In 1971, the Soviets landed a spacecraft on Mars, which ultimately met an unfortunate fate and died in a somewhat unknown location. Now, over four decades later, it is believed parts of that spacecraft were photographed by NASA's Mars Reconnaissance Orbiter years ago, only to have been overlooked for half a decade and eventually spotted by enthusiasts on an Internet forum.

The community at VK.com/Curiosity_Live crowdsourced a mission to find the Soviet Union's long-lost Mars 3 spacecraft, with the site's leader, Vitali Egorov of St. Petersburg, Russia, creating models of what hardware from the spacecraft should look like. With this reference, the community combed through a large image taken five-years ago by NASA's MRO, identifying what is believed to be the craft's parachute, lander, terminal retrorocket, and heat shield.

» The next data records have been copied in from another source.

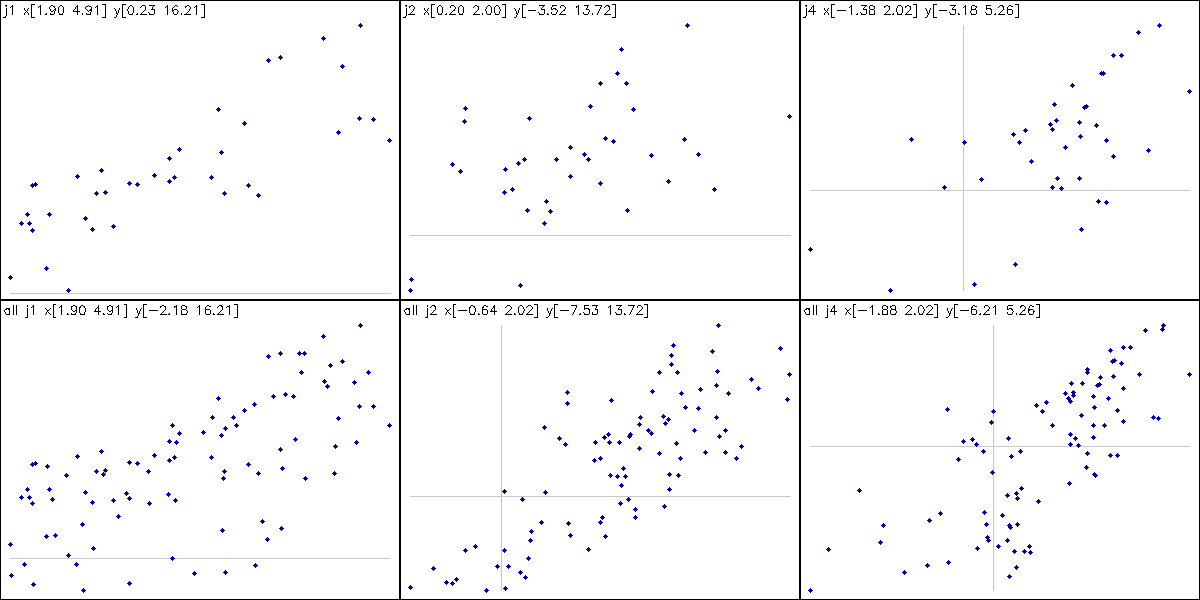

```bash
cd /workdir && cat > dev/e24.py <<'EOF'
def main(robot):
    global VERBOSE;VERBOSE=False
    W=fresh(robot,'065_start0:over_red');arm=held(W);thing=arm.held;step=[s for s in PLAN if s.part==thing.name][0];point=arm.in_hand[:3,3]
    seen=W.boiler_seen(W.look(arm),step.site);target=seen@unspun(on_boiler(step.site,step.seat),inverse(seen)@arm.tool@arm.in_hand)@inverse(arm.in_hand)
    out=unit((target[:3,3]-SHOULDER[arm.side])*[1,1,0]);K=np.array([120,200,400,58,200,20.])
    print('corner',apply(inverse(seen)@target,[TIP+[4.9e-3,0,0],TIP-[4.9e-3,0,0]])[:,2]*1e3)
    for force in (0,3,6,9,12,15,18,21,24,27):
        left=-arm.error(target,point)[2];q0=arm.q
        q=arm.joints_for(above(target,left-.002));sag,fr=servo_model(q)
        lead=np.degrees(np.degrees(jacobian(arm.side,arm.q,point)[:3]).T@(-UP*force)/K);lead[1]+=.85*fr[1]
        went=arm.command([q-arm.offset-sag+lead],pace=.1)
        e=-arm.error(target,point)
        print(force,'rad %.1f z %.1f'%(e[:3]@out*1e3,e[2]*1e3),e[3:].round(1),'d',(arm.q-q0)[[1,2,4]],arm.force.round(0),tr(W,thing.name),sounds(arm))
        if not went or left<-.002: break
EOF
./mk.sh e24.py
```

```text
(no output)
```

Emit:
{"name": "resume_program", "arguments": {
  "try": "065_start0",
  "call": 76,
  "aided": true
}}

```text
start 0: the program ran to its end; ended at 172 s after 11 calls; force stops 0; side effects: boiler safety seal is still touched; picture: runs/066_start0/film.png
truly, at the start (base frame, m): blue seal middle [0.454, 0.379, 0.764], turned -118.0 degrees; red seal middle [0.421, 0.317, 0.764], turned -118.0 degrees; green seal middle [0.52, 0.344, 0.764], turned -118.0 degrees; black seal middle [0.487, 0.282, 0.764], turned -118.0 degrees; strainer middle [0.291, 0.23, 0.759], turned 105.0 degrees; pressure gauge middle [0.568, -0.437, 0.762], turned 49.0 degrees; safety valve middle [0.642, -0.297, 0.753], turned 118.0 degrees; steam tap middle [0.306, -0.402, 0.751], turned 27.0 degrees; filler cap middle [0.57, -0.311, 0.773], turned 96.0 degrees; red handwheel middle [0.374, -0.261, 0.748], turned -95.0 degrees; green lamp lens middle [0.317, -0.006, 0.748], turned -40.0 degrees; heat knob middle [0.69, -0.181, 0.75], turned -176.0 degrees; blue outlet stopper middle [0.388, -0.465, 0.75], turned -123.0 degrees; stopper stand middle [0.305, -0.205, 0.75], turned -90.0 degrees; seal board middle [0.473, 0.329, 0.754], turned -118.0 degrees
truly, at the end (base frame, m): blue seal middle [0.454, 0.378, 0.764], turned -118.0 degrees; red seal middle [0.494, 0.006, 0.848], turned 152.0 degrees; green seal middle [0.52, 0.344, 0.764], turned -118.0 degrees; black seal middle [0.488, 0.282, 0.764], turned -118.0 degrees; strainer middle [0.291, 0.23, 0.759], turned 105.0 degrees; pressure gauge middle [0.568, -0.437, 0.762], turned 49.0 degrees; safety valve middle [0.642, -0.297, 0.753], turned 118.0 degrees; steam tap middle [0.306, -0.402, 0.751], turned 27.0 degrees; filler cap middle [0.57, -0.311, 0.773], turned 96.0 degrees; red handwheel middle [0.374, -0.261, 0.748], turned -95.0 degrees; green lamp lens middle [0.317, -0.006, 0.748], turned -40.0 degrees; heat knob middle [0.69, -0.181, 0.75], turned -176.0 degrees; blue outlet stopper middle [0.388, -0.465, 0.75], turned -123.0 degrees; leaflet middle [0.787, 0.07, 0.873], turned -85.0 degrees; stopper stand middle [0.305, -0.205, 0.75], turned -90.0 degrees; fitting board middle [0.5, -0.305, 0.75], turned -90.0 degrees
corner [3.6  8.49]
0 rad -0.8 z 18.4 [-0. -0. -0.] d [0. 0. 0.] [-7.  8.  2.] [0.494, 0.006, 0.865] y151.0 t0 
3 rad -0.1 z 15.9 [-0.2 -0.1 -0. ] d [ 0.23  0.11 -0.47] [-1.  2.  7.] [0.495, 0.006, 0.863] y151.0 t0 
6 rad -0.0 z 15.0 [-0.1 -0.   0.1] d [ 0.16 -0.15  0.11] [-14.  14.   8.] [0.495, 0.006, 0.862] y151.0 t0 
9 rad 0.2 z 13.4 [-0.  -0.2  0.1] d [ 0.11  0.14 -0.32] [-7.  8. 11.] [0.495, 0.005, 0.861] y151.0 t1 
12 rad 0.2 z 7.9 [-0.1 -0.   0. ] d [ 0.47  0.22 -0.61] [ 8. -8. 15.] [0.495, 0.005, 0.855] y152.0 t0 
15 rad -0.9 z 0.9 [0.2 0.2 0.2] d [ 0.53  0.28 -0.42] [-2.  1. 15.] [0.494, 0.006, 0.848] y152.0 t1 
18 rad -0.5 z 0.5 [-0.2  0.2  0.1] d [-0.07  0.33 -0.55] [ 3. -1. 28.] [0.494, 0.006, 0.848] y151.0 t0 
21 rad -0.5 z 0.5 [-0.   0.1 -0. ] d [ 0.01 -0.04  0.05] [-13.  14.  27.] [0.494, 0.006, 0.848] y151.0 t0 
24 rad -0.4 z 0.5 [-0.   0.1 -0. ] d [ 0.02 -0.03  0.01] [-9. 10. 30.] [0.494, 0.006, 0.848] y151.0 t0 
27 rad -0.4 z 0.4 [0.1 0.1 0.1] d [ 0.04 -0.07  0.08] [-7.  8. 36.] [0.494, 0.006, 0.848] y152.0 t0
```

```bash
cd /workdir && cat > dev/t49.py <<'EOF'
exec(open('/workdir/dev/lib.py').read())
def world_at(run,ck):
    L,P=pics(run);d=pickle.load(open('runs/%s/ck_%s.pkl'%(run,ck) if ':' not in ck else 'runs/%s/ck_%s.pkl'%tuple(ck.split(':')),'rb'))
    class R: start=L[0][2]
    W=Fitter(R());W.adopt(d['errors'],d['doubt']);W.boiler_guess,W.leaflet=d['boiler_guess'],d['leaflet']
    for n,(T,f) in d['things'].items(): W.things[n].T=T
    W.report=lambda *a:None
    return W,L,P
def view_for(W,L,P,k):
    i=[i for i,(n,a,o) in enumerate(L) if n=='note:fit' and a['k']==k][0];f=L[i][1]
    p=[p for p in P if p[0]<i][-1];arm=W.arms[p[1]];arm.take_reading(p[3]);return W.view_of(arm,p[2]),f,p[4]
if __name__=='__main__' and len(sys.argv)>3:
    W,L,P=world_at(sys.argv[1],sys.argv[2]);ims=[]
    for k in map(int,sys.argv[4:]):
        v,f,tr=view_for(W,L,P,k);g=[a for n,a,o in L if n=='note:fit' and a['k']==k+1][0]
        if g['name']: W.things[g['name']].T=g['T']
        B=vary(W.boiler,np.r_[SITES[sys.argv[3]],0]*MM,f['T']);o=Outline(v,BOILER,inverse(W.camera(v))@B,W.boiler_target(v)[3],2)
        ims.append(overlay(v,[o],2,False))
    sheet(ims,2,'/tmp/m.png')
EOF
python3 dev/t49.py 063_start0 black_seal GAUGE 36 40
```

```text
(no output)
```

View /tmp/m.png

The HiRISE image in which the possible spacecraft parts were discovered is massive with 1.8 million pixels, which NASA says would require approximately 2500 average computer monitors to view. In light of the discovery, it was recommended that a new image be taken of the location where the hardware parts were discovered, which ultimately happened on March 10 of this year. The new image looks at the area in color and in different angles, which should provide a better idea of what the original image shows.

Said Alfred McEwen, HiRISE Principal Investigator from the University of Arizona, said: "Together, this set of features and their layout on the ground provide a remarkable match to what is expected from the Mars 3 landing, but alternative explanations for the features cannot be ruled out. Further analysis of the data and future images to better understand the three-dimensional shapes may help to confirm this interpretation."